Gilly tore his apprehensive gaze from them, focused on Maledicte’s acid voice. “Didn’t you have better things to do than listen to a Relicts rat?”

“I had what I needed by then,” Gilly said. He took the candle back from Maledicte and settled it firmly beside him once more, wondering what kept the dream still so close. His own fear? Or Maledicte’s presence?

“Which was—?” Maledicte drawled. “So far I’ve not learned what secret was so powerful.”

“An indiscreet letter from the Marquis DeGuerre to his sister,” Gilly said. “Not a counselor himself, but a counselor’s nephew. It sufficed.”

“You played housebreaker?” Maledicte asked. “I cannot imagine you doing so. You’re rather too big.”

“I hired Livia away from DeGuerre,” Gilly admitted. “She pilfered the letter as she left his employ.”

“Very clever,” Maledicte said, his tone mocking. “But Gilly, don’t you think Vornatti’s household is rather full of riffraff by now? The old profligate himself, his pet blackmailer, a thieving maidservant—”

“And a stripling killer,” Gilly said. He had meant the words to be a gentle tease, but with Ani’s presence lingering in his mind, the words came out like a taunt.

Maledicte frowned, temper risen. “We’ll see whether Last finds me as amusing as you do. Go back to your dreams, Gilly.” He snuffed the candle with quick, angry fingers, and Gilly caught his arm.

“Mal, don’t,” he said.

“Frighted of the dark?” Maledicte said, freeing himself, stumbling over a book beside the bed. “No wonder, if this is the nonsense you read.” He tossed
The Book of Vengeances
onto Gilly’s lap and started for the door.

“Don’t be so touchy,” Gilly said. “I meant no offense.” But after three years of feeding and training, the boy hadn’t grown much in truth.
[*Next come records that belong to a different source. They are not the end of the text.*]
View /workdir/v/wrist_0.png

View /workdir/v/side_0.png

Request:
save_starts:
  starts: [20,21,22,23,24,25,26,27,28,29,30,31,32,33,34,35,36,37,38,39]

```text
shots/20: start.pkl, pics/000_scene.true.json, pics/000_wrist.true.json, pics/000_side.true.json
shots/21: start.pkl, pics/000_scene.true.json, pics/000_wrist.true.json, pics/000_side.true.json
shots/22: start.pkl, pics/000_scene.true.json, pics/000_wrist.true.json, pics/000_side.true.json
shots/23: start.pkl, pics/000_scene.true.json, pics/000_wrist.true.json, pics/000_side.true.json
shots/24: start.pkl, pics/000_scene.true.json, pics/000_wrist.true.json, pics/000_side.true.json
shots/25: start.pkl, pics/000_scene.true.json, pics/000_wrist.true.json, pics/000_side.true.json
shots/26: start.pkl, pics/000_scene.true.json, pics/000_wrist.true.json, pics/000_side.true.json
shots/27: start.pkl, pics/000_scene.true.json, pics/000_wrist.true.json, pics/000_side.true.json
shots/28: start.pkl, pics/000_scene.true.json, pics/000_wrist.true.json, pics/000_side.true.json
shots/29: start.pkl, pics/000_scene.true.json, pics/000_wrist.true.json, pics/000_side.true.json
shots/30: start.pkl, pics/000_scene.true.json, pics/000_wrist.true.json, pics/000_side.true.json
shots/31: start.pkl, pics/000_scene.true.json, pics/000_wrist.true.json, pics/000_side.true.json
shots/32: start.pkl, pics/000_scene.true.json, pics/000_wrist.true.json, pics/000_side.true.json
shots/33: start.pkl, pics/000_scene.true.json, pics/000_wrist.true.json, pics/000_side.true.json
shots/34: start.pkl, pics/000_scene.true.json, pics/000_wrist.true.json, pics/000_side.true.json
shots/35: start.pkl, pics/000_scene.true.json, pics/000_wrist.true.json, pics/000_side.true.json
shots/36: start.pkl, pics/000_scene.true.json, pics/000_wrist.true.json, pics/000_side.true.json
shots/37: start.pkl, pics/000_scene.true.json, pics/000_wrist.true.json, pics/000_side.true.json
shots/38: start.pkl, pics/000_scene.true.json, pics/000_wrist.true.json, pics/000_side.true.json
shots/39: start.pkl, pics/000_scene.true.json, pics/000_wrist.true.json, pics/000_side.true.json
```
Maledicte slumped into a chair, put his feet up on Gilly’s bed. “Last cannot come too soon to suit me. This waiting palls.” His eyes grew as dark as the shadows, and Gilly’s mouth dried, imagining Ani reaching out to claim Maledicte from the gloom encircling him. Even once Maledicte left, Gilly watched the flame and found tenuous solace in its light until it burned down with sunrise.

· 7 ·

M
ALEDICTE STOOD,
limned in the sulfurous candlelight that was de rigueur for formal occasions, flattering to the aged roués and dames, adding glamour to insipid youths. The nobles’ ballroom was a half-moon bordered with elaborate gardens on the curving side, shuttered with gilded doors along the straight edge. For special nights, the king threw open the doors, folding them in on themselves, making a full moon of the ballroom. But the nobles’ ballroom was there for their delectation; it was full from spring to fall and, if boredom weighed too heavily, through the winter as well.

In the antechamber behind Maledicte, Vornatti penned his signature in the guest book. Maledicte had already signed, and Gilly added his under the line of servant-attendant.

Vornatti snapped the book shut, to the irritation of those trying to read the name of the new attendee over his shoulder. “Haven’t the discretion to wait ’til we’re in?”

Maledicte heard all this faintly, watching the ballroom. One or two dancers paused in their steps, their eyes slewing to the doorway. A cluster of young gentlemen began an endless night of betting and gambling. Jewels flashed like captured sunlight fed back to the sky. The inlaid marble flooring was patterned like broken seashells, and the drift of dresses and seafoam lace made the room sway like ocean waves. Blue-gray drapes fluttered and whispered at alcoves, at exits, at every furtive movement.

Maledicte stood in the door, neither in nor out. If he stepped forward, the game became inevitable, even if the result remained uncertain. If he stepped back, he forfeited the prize he so dearly craved. He was wrong, he thought; the floor didn’t resemble the sea, but shadowy wings rising in a twilight sky. At his side, the sword hilt brushed his shaking fingers; a shudder rippled across his nape, traveled down his rigid spine in a convulsive bout of nerve storms, and was done. He stepped forward.

Maledicte wore dove gray tonight, a demure color, and yet all eyes moved toward him. He bowed to those who followed their gazes and came to meet him. One nobleman, fox-haired, broad-shouldered, and lean, glanced up, his eyes registering hatred. But he moved across the floor, made a clipped bow to their party, and said, “Baron Vornatti.”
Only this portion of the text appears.